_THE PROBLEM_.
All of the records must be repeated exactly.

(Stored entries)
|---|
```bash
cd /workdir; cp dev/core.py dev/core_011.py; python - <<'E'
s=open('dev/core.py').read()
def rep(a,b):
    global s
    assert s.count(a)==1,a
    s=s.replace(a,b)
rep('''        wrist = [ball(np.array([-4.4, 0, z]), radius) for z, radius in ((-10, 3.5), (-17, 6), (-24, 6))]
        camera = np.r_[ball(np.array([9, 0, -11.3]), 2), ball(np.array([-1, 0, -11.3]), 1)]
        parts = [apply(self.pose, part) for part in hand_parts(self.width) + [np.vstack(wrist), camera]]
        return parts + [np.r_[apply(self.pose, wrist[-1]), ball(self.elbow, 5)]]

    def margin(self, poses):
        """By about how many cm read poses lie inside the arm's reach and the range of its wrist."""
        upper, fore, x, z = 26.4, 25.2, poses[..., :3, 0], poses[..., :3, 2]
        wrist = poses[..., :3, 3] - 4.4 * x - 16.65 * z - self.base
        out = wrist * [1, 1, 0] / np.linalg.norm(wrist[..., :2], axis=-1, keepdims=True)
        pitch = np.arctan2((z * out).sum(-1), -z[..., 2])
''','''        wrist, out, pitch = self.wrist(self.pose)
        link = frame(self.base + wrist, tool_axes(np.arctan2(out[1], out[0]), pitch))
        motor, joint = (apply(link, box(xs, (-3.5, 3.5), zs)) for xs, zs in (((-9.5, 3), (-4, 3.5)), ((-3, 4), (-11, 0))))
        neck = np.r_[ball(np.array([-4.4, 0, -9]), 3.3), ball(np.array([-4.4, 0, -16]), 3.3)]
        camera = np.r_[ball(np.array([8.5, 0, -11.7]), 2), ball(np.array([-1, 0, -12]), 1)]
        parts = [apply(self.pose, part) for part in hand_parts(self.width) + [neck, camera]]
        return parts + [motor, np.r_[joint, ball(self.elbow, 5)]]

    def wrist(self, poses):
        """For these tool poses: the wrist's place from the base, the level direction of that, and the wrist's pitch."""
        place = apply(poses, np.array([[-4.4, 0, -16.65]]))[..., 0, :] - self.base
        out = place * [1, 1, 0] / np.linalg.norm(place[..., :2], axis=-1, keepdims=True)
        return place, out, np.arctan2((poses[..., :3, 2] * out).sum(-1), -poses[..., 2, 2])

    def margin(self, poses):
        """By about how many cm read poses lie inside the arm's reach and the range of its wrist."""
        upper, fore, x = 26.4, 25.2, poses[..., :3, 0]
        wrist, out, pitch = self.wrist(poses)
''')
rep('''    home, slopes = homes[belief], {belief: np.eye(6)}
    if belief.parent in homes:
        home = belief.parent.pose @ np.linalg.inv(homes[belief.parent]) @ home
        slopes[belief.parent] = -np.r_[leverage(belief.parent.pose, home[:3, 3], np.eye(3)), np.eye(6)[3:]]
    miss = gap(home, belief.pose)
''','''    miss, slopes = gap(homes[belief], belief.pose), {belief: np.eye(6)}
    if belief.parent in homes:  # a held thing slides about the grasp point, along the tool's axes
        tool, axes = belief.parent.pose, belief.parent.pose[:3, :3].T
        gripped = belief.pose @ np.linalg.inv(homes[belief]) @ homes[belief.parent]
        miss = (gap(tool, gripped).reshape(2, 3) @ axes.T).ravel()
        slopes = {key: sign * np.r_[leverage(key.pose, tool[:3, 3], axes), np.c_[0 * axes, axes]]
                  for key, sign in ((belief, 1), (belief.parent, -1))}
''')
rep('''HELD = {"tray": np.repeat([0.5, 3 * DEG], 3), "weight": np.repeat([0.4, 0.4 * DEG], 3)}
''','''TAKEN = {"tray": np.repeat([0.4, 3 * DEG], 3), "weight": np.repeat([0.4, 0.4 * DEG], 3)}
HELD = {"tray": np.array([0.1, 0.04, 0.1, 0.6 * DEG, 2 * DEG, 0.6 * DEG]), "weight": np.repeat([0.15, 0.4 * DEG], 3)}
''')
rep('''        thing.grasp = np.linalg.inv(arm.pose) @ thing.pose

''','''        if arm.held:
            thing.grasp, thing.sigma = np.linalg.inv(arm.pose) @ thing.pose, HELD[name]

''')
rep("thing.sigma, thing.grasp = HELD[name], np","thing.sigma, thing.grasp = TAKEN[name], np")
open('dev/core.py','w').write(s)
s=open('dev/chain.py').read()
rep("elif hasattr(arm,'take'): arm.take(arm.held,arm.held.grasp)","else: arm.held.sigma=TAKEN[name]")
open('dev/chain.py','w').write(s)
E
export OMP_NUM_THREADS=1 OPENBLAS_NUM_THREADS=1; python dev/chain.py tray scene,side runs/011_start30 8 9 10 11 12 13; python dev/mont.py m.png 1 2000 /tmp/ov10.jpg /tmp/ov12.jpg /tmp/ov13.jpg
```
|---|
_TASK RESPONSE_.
```bash
cd /workdir; cp dev/core.py dev/core_011.py; python - <<'E'
s=open('dev/core.py').read()
def rep(a,b):
    global s
    assert s.count(a)==1,a
    s=s.replace(a,b)
rep('''        wrist = [ball(np.array([-4.4, 0, z]), radius) for z, radius in ((-10, 3.5), (-17, 6), (-24, 6))]
        camera = np.r_[ball(np.array([9, 0, -11.3]), 2), ball(np.array([-1, 0, -11.3]), 1)]
        parts = [apply(self.pose, part) for part in hand_parts(self.width) + [np.vstack(wrist), camera]]
        return parts + [np.r_[apply(self.pose, wrist[-1]), ball(self.elbow, 5)]]

    def margin(self, poses):
        """By about how many cm read poses lie inside the arm's reach and the range of its wrist."""
        upper, fore, x, z = 26.4, 25.2, poses[..., :3, 0], poses[..., :3, 2]
        wrist = poses[..., :3, 3] - 4.4 * x - 16.65 * z - self.base
        out = wrist * [1, 1, 0] / np.linalg.norm(wrist[..., :2], axis=-1, keepdims=True)
        pitch = np.arctan2((z * out).sum(-1), -z[..., 2])
''','''        wrist, out, pitch = self.wrist(self.pose)
        link = frame(self.base + wrist, tool_axes(np.arctan2(out[1], out[0]), pitch))
        motor, joint = (apply(link, box(xs, (-3.5, 3.5), zs)) for xs, zs in (((-9.5, 3), (-4, 3.5)), ((-3, 4), (-11, 0))))
        neck = np.r_[ball(np.array([-4.4, 0, -9]), 3.3), ball(np.array([-4.4, 0, -16]), 3.3)]
        camera = np.r_[ball(np.array([8.5, 0, -11.7]), 2), ball(np.array([-1, 0, -12]), 1)]
        parts = [apply(self.pose, part) for part in hand_parts(self.width) + [neck, camera]]
        return parts + [motor, np.r_[joint, ball(self.elbow, 5)]]

    def wrist(self, poses):
        """For these tool poses: the wrist's place from the base, the level direction of that, and the wrist's pitch."""
        place = apply(poses, np.array([[-4.4, 0, -16.65]]))[..., 0, :] - self.base
        out = place * [1, 1, 0] / np.linalg.norm(place[..., :2], axis=-1, keepdims=True)
        return place, out, np.arctan2((poses[..., :3, 2] * out).sum(-1), -poses[..., 2, 2])

    def margin(self, poses):
        """By about how many cm read poses lie inside the arm's reach and the range of its wrist."""
        upper, fore, x = 26.4, 25.2, poses[..., :3, 0]
        wrist, out, pitch = self.wrist(poses)
''')
rep('''    home, slopes = homes[belief], {belief: np.eye(6)}
    if belief.parent in homes:
        home = belief.parent.pose @ np.linalg.inv(homes[belief.parent]) @ home
        slopes[belief.parent] = -np.r_[leverage(belief.parent.pose, home[:3, 3], np.eye(3)), np.eye(6)[3:]]
    miss = gap(home, belief.pose)
''','''    miss, slopes = gap(homes[belief], belief.pose), {belief: np.eye(6)}
    if belief.parent in homes:  # a held thing slides about the grasp point, along the tool's axes
        tool, axes = belief.parent.pose, belief.parent.pose[:3, :3].T
        gripped = belief.pose @ np.linalg.inv(homes[belief]) @ homes[belief.parent]
        miss = (gap(tool, gripped).reshape(2, 3) @ axes.T).ravel()
        slopes = {key: sign * np.r_[leverage(key.pose, tool[:3, 3], axes), np.c_[0 * axes, axes]]
                  for key, sign in ((belief, 1), (belief.parent, -1))}
''')
rep('''HELD = {"tray": np.repeat([0.5, 3 * DEG], 3), "weight": np.repeat([0.4, 0.4 * DEG], 3)}
''','''TAKEN = {"tray": np.repeat([0.4, 3 * DEG], 3), "weight": np.repeat([0.4, 0.4 * DEG], 3)}
HELD = {"tray": np.array([0.1, 0.04, 0.1, 0.6 * DEG, 2 * DEG, 0.6 * DEG]), "weight": np.repeat([0.15, 0.4 * DEG], 3)}
''')
rep('''        thing.grasp = np.linalg.inv(arm.pose) @ thing.pose

''','''        if arm.held:
            thing.grasp, thing.sigma = np.linalg.inv(arm.pose) @ thing.pose, HELD[name]

''')
rep("thing.sigma, thing.grasp = HELD[name], np","thing.sigma, thing.grasp = TAKEN[name], np")
open('dev/core.py','w').write(s)
s=open('dev/chain.py').read()
rep("elif hasattr(arm,'take'): arm.take(arm.held,arm.held.grasp)","else: arm.held.sigma=TAKEN[name]")
open('dev/chain.py','w').write(s)
E
export OMP_NUM_THREADS=1 OPENBLAS_NUM_THREADS=1; python dev/chain.py tray scene,side runs/011_start30 8 9 10 11 12 13; python dev/mont.py m.png 1 2000 /tmp/ov10.jpg /tmp/ov12.jpg /tmp/ov13.jpg
```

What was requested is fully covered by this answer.